Neptune vs TinkerGraph — Key Differences
The relationship is: Neptune = subset(TinkerGraph) + multi-labels.
Features Neptune Removes
| Feature | TinkerGraph | Neptune | Impact |
|---------|-------------|---------|--------|
| Lambda steps | Supported | Blocked | No { it -> ... }, no Lambda.groovy(...) |
| Groovy code | Supported | Blocked | No System.nanoTime(), new Date(), java.lang.* |
| Variables | Supported | Blocked | No x = 1; g.V(x) |
| graph object | Supported | Blocked | Only g is available |
| FQCNs | Supported | Blocked | Use short enum names (single, OUT, asc) |
| Vertex/edge ID types | Any | String only | g.V(123) fails |
| list cardinality | Supported | Blocked | Only single and set |
| Default cardinality | list | set | Duplicates silently deduplicated |
| MetaProperties | Supported | Blocked | Cannot add properties to properties |
| materializeProperties | Supported | Blocked | Properties must be fetched explicitly |
| .program() | Supported | Blocked | No OLAP vertex programs |
| .sideEffect(Consumer) | Supported | Blocked | Lambda-accepting overload only |
| .from(Vertex) / .to(Vertex) | Supported | Blocked | Use .from('label') or .from(__.V('id')) |
| .io().write() | Supported | Blocked | Only .io().read() |
| Session duration | Unlimited | 10 min max | |
Features Neptune Adds
Multi-label vertices — Neptune's only major addition:
// Creation: labels joined with ::
g.addV('Person::Employee::Manager').property(id, 'alice-1')

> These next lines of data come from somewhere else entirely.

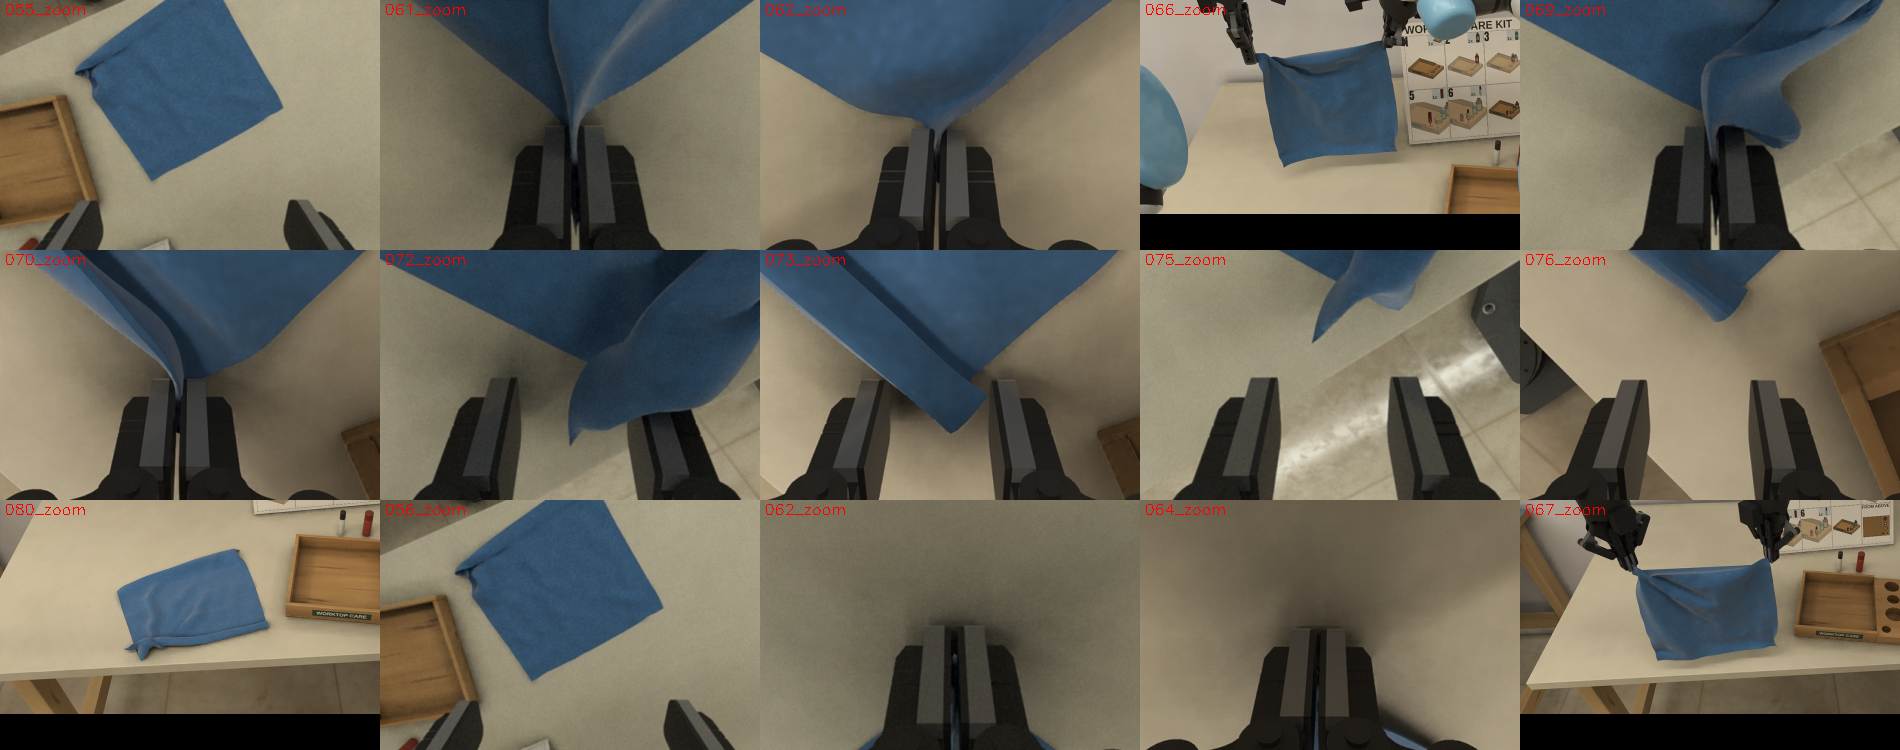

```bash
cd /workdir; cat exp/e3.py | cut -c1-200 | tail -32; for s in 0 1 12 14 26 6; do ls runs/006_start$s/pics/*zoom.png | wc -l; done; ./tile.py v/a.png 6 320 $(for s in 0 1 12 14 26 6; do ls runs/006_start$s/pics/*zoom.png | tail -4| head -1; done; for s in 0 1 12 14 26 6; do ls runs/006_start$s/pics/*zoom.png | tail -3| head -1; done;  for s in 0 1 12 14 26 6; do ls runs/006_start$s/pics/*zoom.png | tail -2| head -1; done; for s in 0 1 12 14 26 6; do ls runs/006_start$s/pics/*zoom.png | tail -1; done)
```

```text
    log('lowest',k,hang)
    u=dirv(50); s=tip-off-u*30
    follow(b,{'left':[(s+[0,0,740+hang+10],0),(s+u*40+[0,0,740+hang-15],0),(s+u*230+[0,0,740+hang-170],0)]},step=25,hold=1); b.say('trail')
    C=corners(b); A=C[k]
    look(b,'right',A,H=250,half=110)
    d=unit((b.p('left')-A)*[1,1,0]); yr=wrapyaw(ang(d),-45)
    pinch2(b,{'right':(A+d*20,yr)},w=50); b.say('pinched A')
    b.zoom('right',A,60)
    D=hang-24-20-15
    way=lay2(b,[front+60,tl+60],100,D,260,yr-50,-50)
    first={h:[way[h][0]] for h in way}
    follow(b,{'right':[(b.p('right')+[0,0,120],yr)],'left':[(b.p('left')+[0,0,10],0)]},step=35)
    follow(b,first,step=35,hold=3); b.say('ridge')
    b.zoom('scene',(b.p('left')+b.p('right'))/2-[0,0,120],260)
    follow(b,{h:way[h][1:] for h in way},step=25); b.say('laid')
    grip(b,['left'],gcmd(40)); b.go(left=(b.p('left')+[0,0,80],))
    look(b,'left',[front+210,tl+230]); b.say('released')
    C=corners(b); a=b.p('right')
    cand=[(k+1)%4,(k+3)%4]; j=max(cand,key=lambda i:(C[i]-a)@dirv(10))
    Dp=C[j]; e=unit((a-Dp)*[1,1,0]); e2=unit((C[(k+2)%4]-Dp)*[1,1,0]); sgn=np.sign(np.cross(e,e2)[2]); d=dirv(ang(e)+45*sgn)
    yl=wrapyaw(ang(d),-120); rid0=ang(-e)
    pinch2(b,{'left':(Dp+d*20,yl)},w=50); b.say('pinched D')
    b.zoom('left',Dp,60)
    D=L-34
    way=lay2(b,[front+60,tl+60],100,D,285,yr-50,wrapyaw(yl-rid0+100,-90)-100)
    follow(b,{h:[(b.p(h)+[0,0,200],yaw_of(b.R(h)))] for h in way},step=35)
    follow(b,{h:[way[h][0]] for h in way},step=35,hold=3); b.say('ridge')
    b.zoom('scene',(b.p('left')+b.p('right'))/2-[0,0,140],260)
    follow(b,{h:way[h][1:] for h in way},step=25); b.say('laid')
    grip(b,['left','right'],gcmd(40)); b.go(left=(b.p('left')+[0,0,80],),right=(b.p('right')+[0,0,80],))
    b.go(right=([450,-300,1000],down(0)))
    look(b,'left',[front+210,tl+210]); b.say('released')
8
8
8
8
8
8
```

// Querying: hasLabel() matches any single component
g.V().hasLabel('Person') // matches alice-1
g.V().hasLabel('Employee') // matches alice-1
// hasLabel('Person::Employee') does NOT match — :: is only for addV()
// Label output returns the full compound string
g.V('alice-1').label() // → "Person::Employee::Manager"Configuration
TypeScript API
| Option | Default | Description |
|--------|---------|-------------|
| host | "localhost" | Gremlin Server host |
| port | 8182 | Gremlin Server port |
| endpoint | derived from host/port | Full WebSocket URL (overrides host/port) |
| guardMode | "strict" | "strict" throws on violations; "loose" warns only |
Docker Compose (env vars)
| Variable | Default | Description |
|----------|---------|-------------|
| NEPTUNE_TINKER_PORT | 8182 | Host port to expose |
| NEPTUNE_TINKER_CONTAINER | neptune-tinker | Docker container name |
| NEPTUNE_TINKER_IMAGE | tinkerpop/gremlin-server:3.7.2 | Docker image |
| NEPTUNE_TINKER_PERSIST | true | Enable data persistence via named volume |
| JAVA_OPTIONS | -Xms512m -Xmx4096m | JVM heap and flags |
| NEPTUNE_TINKER_EVAL_TIMEOUT | 30000 | Gremlin query evaluation timeout (ms) |
Standalone Docker Deployment
The docker/ directory contains everything needed to build and deploy neptune-tinker as a standalone service — no npm package or source repo required at runtime.
Building the Image
# From the repo root
docker build -f docker/Dockerfile -t neptune-tinker:latest .
# Or via pnpm
pnpm docker:buildThe image is based on tinkerpop/gremlin-server:3.7.2 with all Neptune compatibility configs (multi-label strategy, set cardinality, UUID auto-generation) baked in.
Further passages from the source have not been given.